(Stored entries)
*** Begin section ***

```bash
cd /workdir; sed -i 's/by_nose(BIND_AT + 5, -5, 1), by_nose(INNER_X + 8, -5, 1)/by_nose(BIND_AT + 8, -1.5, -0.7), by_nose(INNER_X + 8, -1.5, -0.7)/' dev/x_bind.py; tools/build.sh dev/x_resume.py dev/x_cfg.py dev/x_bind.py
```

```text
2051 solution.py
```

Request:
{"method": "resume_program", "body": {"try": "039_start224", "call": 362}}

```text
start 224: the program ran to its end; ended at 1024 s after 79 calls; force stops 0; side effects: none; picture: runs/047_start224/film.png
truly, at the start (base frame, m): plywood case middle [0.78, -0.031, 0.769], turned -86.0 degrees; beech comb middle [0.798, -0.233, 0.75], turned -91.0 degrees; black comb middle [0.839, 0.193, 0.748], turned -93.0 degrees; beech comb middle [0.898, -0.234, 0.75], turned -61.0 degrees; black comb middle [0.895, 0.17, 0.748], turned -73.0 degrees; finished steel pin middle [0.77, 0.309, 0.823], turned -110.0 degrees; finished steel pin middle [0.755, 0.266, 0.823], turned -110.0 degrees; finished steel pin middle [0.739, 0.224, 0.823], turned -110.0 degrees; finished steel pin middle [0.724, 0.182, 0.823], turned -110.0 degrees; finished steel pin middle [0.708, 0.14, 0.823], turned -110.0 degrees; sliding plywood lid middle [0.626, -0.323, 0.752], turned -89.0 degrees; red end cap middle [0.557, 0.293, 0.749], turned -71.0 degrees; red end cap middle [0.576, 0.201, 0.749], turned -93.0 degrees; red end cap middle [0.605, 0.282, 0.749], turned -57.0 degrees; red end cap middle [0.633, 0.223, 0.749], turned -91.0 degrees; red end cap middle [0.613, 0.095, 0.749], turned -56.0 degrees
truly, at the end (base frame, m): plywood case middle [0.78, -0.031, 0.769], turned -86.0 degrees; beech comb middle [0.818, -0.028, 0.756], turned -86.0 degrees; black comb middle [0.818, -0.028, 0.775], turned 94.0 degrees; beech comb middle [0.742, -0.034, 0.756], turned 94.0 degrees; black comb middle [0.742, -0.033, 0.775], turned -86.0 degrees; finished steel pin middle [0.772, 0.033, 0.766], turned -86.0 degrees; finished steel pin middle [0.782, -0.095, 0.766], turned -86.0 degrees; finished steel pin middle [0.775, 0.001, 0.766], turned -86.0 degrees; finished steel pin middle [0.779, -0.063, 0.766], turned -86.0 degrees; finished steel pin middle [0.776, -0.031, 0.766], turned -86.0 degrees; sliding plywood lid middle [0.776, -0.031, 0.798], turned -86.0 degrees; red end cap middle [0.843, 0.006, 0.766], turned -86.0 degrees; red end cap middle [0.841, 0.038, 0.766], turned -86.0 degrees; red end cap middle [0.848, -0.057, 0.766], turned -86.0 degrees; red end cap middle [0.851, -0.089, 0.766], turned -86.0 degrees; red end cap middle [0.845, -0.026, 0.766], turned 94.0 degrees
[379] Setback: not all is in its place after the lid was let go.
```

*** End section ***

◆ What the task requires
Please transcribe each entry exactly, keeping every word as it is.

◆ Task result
```bash
cd /workdir; sed -i 's/by_nose(BIND_AT + 5, -5, 1), by_nose(INNER_X + 8, -5, 1)/by_nose(BIND_AT + 8, -1.5, -0.7), by_nose(INNER_X + 8, -1.5, -0.7)/' dev/x_bind.py; tools/build.sh dev/x_resume.py dev/x_cfg.py dev/x_bind.py
```

```text
2051 solution.py
```

Request:
{"method": "resume_program", "body": {"try": "039_start224", "call": 362}}

```text
start 224: the program ran to its end; ended at 1024 s after 79 calls; force stops 0; side effects: none; picture: runs/047_start224/film.png
truly, at the start (base frame, m): plywood case middle [0.78, -0.031, 0.769], turned -86.0 degrees; beech comb middle [0.798, -0.233, 0.75], turned -91.0 degrees; black comb middle [0.839, 0.193, 0.748], turned -93.0 degrees; beech comb middle [0.898, -0.234, 0.75], turned -61.0 degrees; black comb middle [0.895, 0.17, 0.748], turned -73.0 degrees; finished steel pin middle [0.77, 0.309, 0.823], turned -110.0 degrees; finished steel pin middle [0.755, 0.266, 0.823], turned -110.0 degrees; finished steel pin middle [0.739, 0.224, 0.823], turned -110.0 degrees; finished steel pin middle [0.724, 0.182, 0.823], turned -110.0 degrees; finished steel pin middle [0.708, 0.14, 0.823], turned -110.0 degrees; sliding plywood lid middle [0.626, -0.323, 0.752], turned -89.0 degrees; red end cap middle [0.557, 0.293, 0.749], turned -71.0 degrees; red end cap middle [0.576, 0.201, 0.749], turned -93.0 degrees; red end cap middle [0.605, 0.282, 0.749], turned -57.0 degrees; red end cap middle [0.633, 0.223, 0.749], turned -91.0 degrees; red end cap middle [0.613, 0.095, 0.749], turned -56.0 degrees
truly, at the end (base frame, m): plywood case middle [0.78, -0.031, 0.769], turned -86.0 degrees; beech comb middle [0.818, -0.028, 0.756], turned -86.0 degrees; black comb middle [0.818, -0.028, 0.775], turned 94.0 degrees; beech comb middle [0.742, -0.034, 0.756], turned 94.0 degrees; black comb middle [0.742, -0.033, 0.775], turned -86.0 degrees; finished steel pin middle [0.772, 0.033, 0.766], turned -86.0 degrees; finished steel pin middle [0.782, -0.095, 0.766], turned -86.0 degrees; finished steel pin middle [0.775, 0.001, 0.766], turned -86.0 degrees; finished steel pin middle [0.779, -0.063, 0.766], turned -86.0 degrees; finished steel pin middle [0.776, -0.031, 0.766], turned -86.0 degrees; sliding plywood lid middle [0.776, -0.031, 0.798], turned -86.0 degrees; red end cap middle [0.843, 0.006, 0.766], turned -86.0 degrees; red end cap middle [0.841, 0.038, 0.766], turned -86.0 degrees; red end cap middle [0.848, -0.057, 0.766], turned -86.0 degrees; red end cap middle [0.851, -0.089, 0.766], turned -86.0 degrees; red end cap middle [0.845, -0.026, 0.766], turned 94.0 degrees
[379] Setback: not all is in its place after the lid was let go.
```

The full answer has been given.